BOOZE-soaked raucous blues brilliance from the darkest ends of Kentucky.

LAURA MARLING

THIS rising folkette will release her debut LP in February.
Wistful and beautiful, Laura, 17, delivers singer-songwriter fare with a dark twist.

A.HUMAN

SIGNED to the same label as Playlist faves Reverend And The Makers, the London-based weirdo-rockers’ frontman is a superstar in the making.
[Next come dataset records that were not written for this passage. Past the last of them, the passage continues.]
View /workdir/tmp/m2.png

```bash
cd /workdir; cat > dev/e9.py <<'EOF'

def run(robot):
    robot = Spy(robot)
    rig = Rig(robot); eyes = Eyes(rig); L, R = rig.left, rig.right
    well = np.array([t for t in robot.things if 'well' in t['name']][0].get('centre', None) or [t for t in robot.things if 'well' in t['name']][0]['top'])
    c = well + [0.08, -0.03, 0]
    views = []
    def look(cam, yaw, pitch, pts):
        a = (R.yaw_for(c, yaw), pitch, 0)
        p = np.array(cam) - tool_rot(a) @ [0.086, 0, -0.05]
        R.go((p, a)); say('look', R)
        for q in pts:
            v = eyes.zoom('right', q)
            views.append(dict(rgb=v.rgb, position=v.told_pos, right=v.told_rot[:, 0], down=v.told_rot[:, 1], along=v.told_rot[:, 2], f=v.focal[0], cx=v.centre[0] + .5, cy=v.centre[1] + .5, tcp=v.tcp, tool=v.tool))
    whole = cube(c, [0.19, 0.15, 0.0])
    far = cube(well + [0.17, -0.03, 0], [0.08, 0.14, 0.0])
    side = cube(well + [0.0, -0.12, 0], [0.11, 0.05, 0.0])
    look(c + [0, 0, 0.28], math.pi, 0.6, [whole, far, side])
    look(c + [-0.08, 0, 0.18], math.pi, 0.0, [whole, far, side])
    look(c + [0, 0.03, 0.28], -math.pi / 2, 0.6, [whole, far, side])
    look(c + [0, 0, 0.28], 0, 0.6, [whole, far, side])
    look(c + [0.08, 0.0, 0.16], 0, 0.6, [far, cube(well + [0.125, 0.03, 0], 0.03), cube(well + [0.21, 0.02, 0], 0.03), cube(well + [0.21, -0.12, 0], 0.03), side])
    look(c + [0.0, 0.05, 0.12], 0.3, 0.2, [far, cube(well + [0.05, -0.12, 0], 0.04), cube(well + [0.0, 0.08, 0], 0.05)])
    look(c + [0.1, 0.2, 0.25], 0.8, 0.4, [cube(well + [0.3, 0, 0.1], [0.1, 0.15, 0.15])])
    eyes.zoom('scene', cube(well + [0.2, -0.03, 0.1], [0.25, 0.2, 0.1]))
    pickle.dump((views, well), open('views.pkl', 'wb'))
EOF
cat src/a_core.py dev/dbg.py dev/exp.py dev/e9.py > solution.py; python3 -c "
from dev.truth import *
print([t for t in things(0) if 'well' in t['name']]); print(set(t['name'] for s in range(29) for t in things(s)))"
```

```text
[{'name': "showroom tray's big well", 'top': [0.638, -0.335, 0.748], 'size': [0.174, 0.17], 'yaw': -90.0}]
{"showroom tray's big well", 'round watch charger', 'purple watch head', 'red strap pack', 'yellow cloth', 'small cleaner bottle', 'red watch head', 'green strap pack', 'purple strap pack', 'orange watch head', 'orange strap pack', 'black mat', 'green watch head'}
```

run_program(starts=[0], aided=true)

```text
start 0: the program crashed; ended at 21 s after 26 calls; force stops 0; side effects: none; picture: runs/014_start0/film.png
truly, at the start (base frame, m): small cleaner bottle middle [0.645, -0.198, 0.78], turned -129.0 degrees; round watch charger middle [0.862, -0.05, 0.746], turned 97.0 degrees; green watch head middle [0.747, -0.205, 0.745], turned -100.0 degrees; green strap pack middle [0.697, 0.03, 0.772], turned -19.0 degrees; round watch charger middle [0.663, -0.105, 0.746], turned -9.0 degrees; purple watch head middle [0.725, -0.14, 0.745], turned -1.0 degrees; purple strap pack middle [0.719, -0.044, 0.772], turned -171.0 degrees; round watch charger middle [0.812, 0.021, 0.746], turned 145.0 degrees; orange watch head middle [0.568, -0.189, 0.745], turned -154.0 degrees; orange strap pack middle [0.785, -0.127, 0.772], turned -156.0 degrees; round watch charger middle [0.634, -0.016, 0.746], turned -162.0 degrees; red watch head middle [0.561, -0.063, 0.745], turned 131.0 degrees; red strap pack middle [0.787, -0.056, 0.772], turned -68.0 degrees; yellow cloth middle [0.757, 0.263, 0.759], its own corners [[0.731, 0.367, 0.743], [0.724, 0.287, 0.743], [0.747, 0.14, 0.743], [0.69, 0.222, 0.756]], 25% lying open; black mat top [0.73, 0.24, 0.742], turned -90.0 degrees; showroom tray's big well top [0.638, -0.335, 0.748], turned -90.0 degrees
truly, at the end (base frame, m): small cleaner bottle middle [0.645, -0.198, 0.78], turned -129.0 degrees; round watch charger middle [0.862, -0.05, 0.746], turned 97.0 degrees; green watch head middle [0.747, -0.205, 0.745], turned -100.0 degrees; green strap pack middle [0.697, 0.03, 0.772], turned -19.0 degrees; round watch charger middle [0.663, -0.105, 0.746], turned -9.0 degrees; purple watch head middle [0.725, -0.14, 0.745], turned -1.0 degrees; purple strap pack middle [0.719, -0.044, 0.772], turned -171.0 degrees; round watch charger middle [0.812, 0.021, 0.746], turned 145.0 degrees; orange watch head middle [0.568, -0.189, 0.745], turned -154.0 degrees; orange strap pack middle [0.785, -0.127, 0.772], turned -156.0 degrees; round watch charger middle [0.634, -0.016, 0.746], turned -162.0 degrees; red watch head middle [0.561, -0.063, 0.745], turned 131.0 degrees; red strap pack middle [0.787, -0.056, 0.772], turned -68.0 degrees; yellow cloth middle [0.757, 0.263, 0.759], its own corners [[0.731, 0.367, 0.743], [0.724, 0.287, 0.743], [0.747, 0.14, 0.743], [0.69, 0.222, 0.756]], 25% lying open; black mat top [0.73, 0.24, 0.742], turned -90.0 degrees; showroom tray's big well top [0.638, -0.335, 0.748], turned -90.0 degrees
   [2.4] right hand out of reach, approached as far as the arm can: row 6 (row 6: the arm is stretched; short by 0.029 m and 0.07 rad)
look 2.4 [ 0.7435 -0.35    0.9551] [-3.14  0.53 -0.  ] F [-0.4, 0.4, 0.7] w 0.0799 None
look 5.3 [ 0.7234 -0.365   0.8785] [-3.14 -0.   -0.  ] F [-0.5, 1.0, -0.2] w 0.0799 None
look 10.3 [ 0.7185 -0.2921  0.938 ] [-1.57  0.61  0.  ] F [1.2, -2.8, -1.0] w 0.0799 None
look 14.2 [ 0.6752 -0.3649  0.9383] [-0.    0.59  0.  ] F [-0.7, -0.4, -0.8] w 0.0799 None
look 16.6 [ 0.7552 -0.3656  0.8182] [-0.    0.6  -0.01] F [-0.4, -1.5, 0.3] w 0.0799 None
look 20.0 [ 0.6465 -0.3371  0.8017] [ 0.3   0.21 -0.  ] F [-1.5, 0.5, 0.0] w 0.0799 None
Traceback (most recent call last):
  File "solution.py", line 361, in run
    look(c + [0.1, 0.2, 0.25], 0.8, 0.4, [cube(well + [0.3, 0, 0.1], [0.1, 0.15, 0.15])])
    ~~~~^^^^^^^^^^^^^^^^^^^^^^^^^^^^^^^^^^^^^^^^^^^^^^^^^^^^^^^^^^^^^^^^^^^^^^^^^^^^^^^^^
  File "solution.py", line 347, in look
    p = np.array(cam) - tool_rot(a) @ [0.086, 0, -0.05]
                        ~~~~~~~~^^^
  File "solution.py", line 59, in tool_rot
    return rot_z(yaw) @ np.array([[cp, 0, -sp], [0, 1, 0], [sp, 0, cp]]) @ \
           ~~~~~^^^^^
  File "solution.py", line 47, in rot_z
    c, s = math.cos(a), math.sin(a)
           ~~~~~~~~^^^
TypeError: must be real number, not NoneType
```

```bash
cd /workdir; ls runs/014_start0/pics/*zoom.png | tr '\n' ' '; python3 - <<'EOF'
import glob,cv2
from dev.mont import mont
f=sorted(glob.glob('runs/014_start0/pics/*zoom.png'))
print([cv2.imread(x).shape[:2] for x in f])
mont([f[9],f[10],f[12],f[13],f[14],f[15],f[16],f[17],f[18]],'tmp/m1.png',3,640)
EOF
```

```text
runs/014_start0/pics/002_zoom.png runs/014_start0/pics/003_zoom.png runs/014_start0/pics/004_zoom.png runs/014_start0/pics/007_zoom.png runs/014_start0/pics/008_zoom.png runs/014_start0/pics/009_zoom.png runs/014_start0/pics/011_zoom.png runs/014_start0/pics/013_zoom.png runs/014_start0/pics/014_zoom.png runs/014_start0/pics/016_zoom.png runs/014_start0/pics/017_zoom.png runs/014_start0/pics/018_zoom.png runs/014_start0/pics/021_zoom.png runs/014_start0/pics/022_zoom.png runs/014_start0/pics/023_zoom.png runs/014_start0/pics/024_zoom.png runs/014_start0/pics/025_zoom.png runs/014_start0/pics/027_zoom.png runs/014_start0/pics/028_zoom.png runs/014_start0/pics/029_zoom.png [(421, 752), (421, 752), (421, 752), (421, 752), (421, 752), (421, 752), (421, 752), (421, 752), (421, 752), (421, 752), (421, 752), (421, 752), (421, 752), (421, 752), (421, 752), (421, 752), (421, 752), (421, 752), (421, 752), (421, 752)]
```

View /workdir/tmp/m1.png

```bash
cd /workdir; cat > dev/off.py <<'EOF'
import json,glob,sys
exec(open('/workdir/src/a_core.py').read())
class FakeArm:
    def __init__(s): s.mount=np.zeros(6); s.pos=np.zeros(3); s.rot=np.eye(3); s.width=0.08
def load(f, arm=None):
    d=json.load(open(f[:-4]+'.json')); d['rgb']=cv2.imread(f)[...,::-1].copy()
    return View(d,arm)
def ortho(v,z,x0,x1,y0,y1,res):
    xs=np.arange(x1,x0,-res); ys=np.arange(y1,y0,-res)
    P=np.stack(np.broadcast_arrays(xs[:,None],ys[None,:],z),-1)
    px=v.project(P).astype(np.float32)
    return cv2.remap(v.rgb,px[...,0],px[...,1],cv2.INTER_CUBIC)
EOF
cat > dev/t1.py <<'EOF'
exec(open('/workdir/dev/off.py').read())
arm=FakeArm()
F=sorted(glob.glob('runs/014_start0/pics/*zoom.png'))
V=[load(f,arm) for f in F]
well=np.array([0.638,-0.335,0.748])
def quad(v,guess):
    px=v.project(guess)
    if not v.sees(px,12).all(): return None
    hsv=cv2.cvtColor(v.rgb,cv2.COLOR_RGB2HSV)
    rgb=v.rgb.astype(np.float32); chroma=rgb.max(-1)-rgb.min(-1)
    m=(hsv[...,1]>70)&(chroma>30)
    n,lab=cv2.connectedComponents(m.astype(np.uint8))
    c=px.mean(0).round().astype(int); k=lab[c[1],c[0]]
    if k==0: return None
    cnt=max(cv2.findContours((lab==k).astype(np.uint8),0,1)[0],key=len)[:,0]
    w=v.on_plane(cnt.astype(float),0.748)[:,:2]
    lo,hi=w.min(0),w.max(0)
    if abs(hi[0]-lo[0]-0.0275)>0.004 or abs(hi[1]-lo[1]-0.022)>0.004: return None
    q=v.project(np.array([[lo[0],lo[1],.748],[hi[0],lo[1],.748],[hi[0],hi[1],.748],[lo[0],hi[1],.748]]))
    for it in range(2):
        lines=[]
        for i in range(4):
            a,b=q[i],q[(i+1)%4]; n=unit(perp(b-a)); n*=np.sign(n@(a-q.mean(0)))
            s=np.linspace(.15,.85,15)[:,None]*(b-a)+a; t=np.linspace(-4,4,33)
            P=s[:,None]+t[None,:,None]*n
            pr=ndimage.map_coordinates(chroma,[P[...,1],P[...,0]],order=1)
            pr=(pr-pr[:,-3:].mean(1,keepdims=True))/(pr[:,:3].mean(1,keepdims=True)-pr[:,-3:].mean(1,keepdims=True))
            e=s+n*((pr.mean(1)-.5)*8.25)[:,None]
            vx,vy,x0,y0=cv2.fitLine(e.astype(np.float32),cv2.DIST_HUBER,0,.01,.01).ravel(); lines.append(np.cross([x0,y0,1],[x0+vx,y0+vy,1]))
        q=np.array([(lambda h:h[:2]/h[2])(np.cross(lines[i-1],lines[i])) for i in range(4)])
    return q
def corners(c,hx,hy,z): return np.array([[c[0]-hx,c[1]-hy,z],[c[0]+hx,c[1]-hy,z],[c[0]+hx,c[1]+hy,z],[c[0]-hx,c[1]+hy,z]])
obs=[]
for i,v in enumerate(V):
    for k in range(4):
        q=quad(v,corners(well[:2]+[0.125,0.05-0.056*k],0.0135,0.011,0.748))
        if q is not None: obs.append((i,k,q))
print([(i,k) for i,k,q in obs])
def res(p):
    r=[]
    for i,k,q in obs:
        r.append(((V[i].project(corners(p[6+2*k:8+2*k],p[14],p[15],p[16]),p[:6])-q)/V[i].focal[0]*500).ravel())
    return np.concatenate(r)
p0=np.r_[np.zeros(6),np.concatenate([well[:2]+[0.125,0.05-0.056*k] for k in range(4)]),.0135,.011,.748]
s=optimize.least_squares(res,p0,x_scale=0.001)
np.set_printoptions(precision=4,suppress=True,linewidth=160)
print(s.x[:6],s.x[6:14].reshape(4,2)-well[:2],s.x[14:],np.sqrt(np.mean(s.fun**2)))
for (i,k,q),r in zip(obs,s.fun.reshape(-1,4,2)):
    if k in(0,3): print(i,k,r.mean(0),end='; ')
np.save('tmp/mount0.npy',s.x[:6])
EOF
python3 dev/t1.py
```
The wittily-worded second single Black Moon is released in April.

IDA MARIA

SWEDISH sexpot Ida, 23, has got a pair of room-shaking lungs that make Björk sound as meek as a newly born kitten.
Her tunes are catchier than a case of German measles.

JERSEY BUDD

Already tipped for the top by fellow Leicester rockers Kasabian, Budd’s Bruce Springsteen vocals and guitar pop will be a winner in ’08.

DOES IT OFFEND YOU, YEAH

BUZZING beats and whizzing guitars equal aching feet on the dancefloor. Be ready for that.

FOALS

BELIEVE the hype with this lot. The funky fivesome, who I told you about in ’07, release their debut album in February.
Contenders for a Mercury Music Prize nomination.

ZARIF

THIS sexy London lass will make a name for herself with her feelgood carnival doo-wap tunes.

SUGAR RUSH BEAT COMPANY

A BOOTY-SHAKING three-piece who sound like Macy Gray, 40, backed by Stevie Wonder, 57.

DOUG WALKER

This 30-year-old bagged a record deal after walking into Radio One and getting Chris Moyles, 33, to play his track on air. His orchestral indie pop is more uplifting than a bunch of helium balloons.

SANTOGOLD

HAVING already worked with Mark Ronson, this New Yorker’s juicy debut single Les Artistes will make her a star in her own right.

THE TING TINGS

PERKY pop boy/girl duo The Ting Tings have got the industry buzzing louder than a narked-off wasp.

PINTSHOTRIOT

NEW Coventry lad-rockers angling for The Enemy’s crown.

ROYWORLD

PROVING guitars aren’t always the most essential element in a band, Royworld’s piano driven poppiness echoes Talking Heads and Roxy Music.

EXIT CALM

YORKSHIRE four-piece whose brooding widescreen croon-along anthems are well worth seeking out.

THE SCRIPT

THIS Irish trio have already conquered LA after working with the likes of The Neptunes.
With hip-hop beats and soulful vocals, they’re a funkier, sampled-up Maroon 5.

THE FASHION

THIS Denmark-based band’s Rapture-esque dancetastic guitars and vocals are begging for lasers and cowbells.

YOAV

HAVING recently supported Tori Amos in the US, South African singer Yoav, 28, delivers melancholy and feel-good melody in equal measure.